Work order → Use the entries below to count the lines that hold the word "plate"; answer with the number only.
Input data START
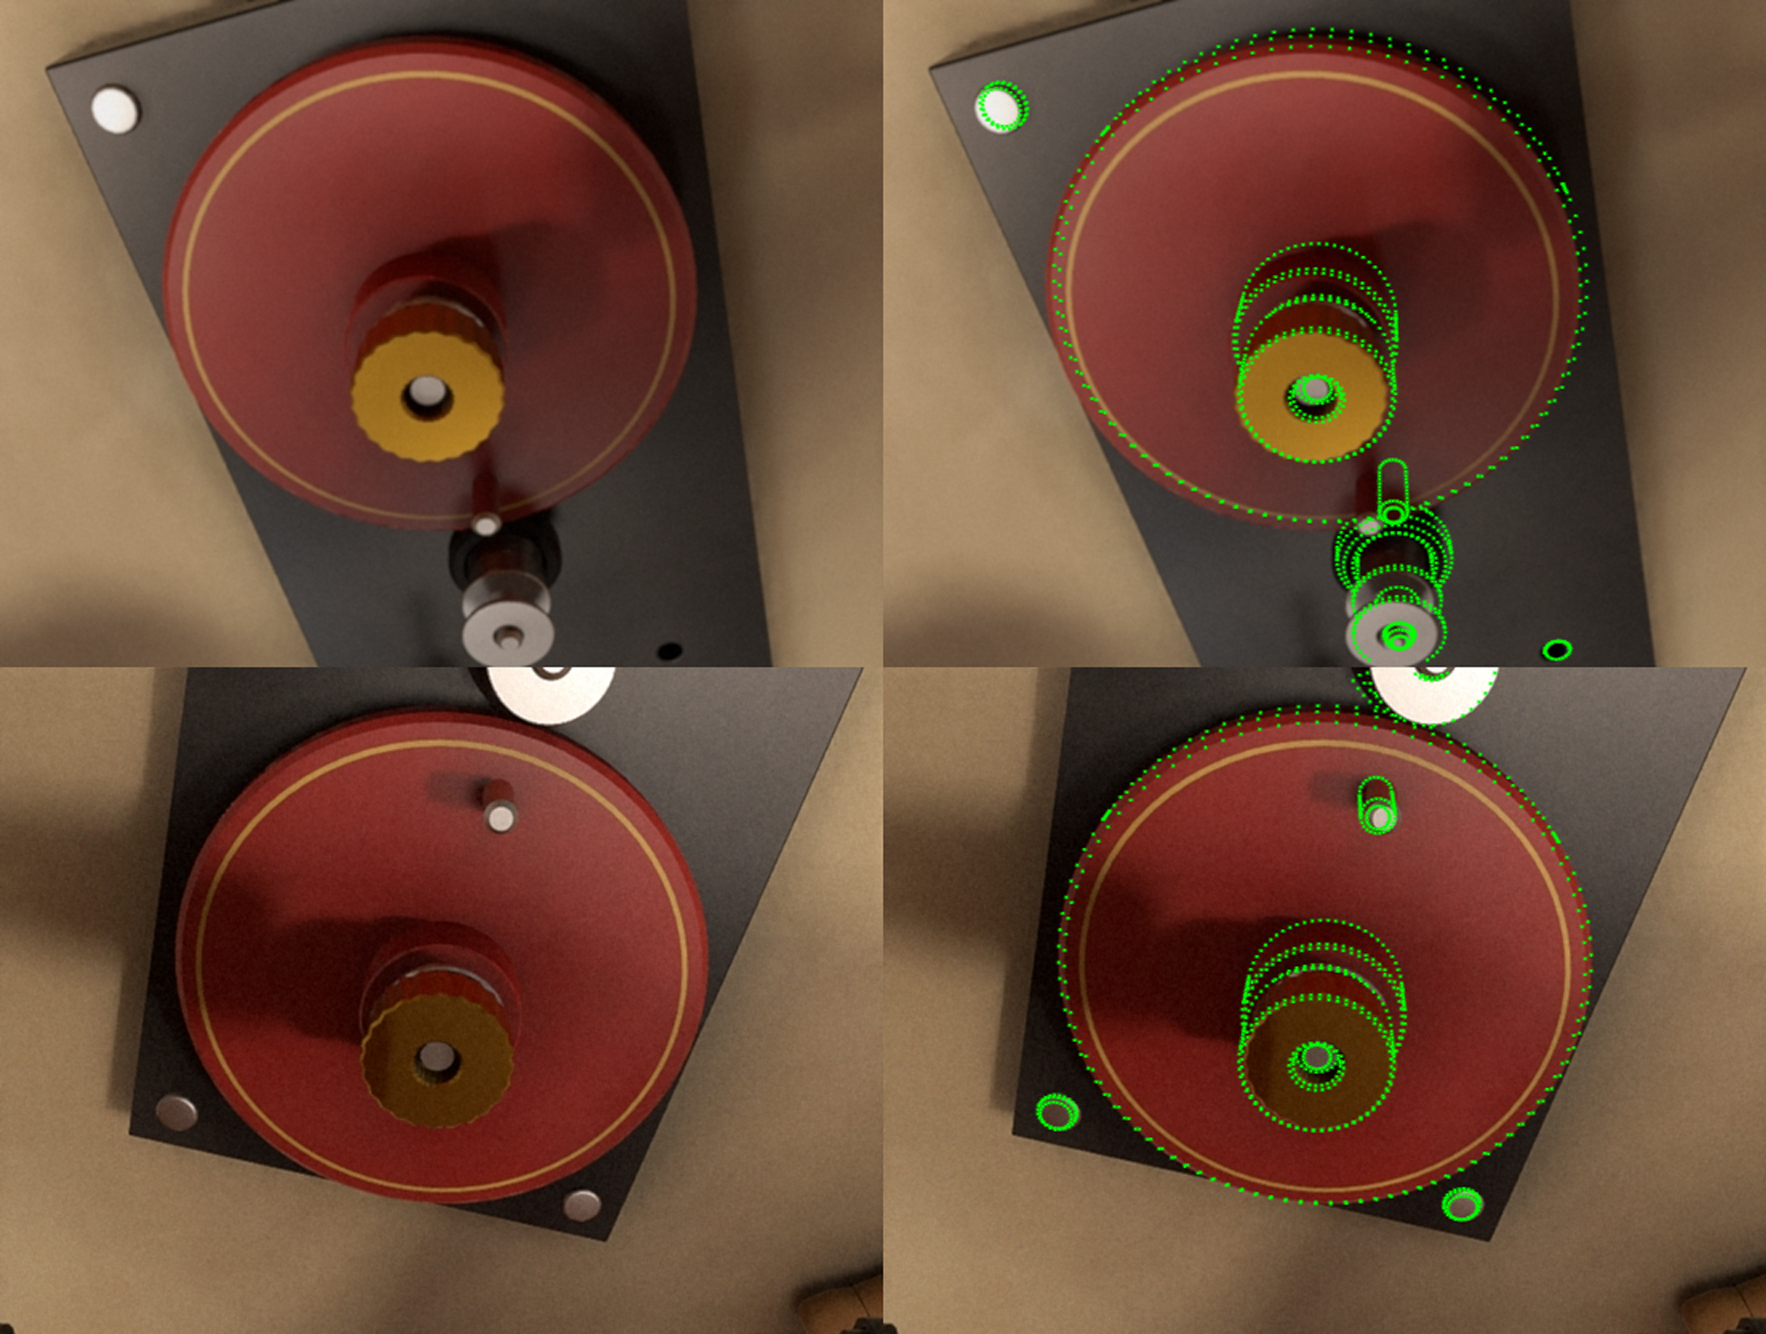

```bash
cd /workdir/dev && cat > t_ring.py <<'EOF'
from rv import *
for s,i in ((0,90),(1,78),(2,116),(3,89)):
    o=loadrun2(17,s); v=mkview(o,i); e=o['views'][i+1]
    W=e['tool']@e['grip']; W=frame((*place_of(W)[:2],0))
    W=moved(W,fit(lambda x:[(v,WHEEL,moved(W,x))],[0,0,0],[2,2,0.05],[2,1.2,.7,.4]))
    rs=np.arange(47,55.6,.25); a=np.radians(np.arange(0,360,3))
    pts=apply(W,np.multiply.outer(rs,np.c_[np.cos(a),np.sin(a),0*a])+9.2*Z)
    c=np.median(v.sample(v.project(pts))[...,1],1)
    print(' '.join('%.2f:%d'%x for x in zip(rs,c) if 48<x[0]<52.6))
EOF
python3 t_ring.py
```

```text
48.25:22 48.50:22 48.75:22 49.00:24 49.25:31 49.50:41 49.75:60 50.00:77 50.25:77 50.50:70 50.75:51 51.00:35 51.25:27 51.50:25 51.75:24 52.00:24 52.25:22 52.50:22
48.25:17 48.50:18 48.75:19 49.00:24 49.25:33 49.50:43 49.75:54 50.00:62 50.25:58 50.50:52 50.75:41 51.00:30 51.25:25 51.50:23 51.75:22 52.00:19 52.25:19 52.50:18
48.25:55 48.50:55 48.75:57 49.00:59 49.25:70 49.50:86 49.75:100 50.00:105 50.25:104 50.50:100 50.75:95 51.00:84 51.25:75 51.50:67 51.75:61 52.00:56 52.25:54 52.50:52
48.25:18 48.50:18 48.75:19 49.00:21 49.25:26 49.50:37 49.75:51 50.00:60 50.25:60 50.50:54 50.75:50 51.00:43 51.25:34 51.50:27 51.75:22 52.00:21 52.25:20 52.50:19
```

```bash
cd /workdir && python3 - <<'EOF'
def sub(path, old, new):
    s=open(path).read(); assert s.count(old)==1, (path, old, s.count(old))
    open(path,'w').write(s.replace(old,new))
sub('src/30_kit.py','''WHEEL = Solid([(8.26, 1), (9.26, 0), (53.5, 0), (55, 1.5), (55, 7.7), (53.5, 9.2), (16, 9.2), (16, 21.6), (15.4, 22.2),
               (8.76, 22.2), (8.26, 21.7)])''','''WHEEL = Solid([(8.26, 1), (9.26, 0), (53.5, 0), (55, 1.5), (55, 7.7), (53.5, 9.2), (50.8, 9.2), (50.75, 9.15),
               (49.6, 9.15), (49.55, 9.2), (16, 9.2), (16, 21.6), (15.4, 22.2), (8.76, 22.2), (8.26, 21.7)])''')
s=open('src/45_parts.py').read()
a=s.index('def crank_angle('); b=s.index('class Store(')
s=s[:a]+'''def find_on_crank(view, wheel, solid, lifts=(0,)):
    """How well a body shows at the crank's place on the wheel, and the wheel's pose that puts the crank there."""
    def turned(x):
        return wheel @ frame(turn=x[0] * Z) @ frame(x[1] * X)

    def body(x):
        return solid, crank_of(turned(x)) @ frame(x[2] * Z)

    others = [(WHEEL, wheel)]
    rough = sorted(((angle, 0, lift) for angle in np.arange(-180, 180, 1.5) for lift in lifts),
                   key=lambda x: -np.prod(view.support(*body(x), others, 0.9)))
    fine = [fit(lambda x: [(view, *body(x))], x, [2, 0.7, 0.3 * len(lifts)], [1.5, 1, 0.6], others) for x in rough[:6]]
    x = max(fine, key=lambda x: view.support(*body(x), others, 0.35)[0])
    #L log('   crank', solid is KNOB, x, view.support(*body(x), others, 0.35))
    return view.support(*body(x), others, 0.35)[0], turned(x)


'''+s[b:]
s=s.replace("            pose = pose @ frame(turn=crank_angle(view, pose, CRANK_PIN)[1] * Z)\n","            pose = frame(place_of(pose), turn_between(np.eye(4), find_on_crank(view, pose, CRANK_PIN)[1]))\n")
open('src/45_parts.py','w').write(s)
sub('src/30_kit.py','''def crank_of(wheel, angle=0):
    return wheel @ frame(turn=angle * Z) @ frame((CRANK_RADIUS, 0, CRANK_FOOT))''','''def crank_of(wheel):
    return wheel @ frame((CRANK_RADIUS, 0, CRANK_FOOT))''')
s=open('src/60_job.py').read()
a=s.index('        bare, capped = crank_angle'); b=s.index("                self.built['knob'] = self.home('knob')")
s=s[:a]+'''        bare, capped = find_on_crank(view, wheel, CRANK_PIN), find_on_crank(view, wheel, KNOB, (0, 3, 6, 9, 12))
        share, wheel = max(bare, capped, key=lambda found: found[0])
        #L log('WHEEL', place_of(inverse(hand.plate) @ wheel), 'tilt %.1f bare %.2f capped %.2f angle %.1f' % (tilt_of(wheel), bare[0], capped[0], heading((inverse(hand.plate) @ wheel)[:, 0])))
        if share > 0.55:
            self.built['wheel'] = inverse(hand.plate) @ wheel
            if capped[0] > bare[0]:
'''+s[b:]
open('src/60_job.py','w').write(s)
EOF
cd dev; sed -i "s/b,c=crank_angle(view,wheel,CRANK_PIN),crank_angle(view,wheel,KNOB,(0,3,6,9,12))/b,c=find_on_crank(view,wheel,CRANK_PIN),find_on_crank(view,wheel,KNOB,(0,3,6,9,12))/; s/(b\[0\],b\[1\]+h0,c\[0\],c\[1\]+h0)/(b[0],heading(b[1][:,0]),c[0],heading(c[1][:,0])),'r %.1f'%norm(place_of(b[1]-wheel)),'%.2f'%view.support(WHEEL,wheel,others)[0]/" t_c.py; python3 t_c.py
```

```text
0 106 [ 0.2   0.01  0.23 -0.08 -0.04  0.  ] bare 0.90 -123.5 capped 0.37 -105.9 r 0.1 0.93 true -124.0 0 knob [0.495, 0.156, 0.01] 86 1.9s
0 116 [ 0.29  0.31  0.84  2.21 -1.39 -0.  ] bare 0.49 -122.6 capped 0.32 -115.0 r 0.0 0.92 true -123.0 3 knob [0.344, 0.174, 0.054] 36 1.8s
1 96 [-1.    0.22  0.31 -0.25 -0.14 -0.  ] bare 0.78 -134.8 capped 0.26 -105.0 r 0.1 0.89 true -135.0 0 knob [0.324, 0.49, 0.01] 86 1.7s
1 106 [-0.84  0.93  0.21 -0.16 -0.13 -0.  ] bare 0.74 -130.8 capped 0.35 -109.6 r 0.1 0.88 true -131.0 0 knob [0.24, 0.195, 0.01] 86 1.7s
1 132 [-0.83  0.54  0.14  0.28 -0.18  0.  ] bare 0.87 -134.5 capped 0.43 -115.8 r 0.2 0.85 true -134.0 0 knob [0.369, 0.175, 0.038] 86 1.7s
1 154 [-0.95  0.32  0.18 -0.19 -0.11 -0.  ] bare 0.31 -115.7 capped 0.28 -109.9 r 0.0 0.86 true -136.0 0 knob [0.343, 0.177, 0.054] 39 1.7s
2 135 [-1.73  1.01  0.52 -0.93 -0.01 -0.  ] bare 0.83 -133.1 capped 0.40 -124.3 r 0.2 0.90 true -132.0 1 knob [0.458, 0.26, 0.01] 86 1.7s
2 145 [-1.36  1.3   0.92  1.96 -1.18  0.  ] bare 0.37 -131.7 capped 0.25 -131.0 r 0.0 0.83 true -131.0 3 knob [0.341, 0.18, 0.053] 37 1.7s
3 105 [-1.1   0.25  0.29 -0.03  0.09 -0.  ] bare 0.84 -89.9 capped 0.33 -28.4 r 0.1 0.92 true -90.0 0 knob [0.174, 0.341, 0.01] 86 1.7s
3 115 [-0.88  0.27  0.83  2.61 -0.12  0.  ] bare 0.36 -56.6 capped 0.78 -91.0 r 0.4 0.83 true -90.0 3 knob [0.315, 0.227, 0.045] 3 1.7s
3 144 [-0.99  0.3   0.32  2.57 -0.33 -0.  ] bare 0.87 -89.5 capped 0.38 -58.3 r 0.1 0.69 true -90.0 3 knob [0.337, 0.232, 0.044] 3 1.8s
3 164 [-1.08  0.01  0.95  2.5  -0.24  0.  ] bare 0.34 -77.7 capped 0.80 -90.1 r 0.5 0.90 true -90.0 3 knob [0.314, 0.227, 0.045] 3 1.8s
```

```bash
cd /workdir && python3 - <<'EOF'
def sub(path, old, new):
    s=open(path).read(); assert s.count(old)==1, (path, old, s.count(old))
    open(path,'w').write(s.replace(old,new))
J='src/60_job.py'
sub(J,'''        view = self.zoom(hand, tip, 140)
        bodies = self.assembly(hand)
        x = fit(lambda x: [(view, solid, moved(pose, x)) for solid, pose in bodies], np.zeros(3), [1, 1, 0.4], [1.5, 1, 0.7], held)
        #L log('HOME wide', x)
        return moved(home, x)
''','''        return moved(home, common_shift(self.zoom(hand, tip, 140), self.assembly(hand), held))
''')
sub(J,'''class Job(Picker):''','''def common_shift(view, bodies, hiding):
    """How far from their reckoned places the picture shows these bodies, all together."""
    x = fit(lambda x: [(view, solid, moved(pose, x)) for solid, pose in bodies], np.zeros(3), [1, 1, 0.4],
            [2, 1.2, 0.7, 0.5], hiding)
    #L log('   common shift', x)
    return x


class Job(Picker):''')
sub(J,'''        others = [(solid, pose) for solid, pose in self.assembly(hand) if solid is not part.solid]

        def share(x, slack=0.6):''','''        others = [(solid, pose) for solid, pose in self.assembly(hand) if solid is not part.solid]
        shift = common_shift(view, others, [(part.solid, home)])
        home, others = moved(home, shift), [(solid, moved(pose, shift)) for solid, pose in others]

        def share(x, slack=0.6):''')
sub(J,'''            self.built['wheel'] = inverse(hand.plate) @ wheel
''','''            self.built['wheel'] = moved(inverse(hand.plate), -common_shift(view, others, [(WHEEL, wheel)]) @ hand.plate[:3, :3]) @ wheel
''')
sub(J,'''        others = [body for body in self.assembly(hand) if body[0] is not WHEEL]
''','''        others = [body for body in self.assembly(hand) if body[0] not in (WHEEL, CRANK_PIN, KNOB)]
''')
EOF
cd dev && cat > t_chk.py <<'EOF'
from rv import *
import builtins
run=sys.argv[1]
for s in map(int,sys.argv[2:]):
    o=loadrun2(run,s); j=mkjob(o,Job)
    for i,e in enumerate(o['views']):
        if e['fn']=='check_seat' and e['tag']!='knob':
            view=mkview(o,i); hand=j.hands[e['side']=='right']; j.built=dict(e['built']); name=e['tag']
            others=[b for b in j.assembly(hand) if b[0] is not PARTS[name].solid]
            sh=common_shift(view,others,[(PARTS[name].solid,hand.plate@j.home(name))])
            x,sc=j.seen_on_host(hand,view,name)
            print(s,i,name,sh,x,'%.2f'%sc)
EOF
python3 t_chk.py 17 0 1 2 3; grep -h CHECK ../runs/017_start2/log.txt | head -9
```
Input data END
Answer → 5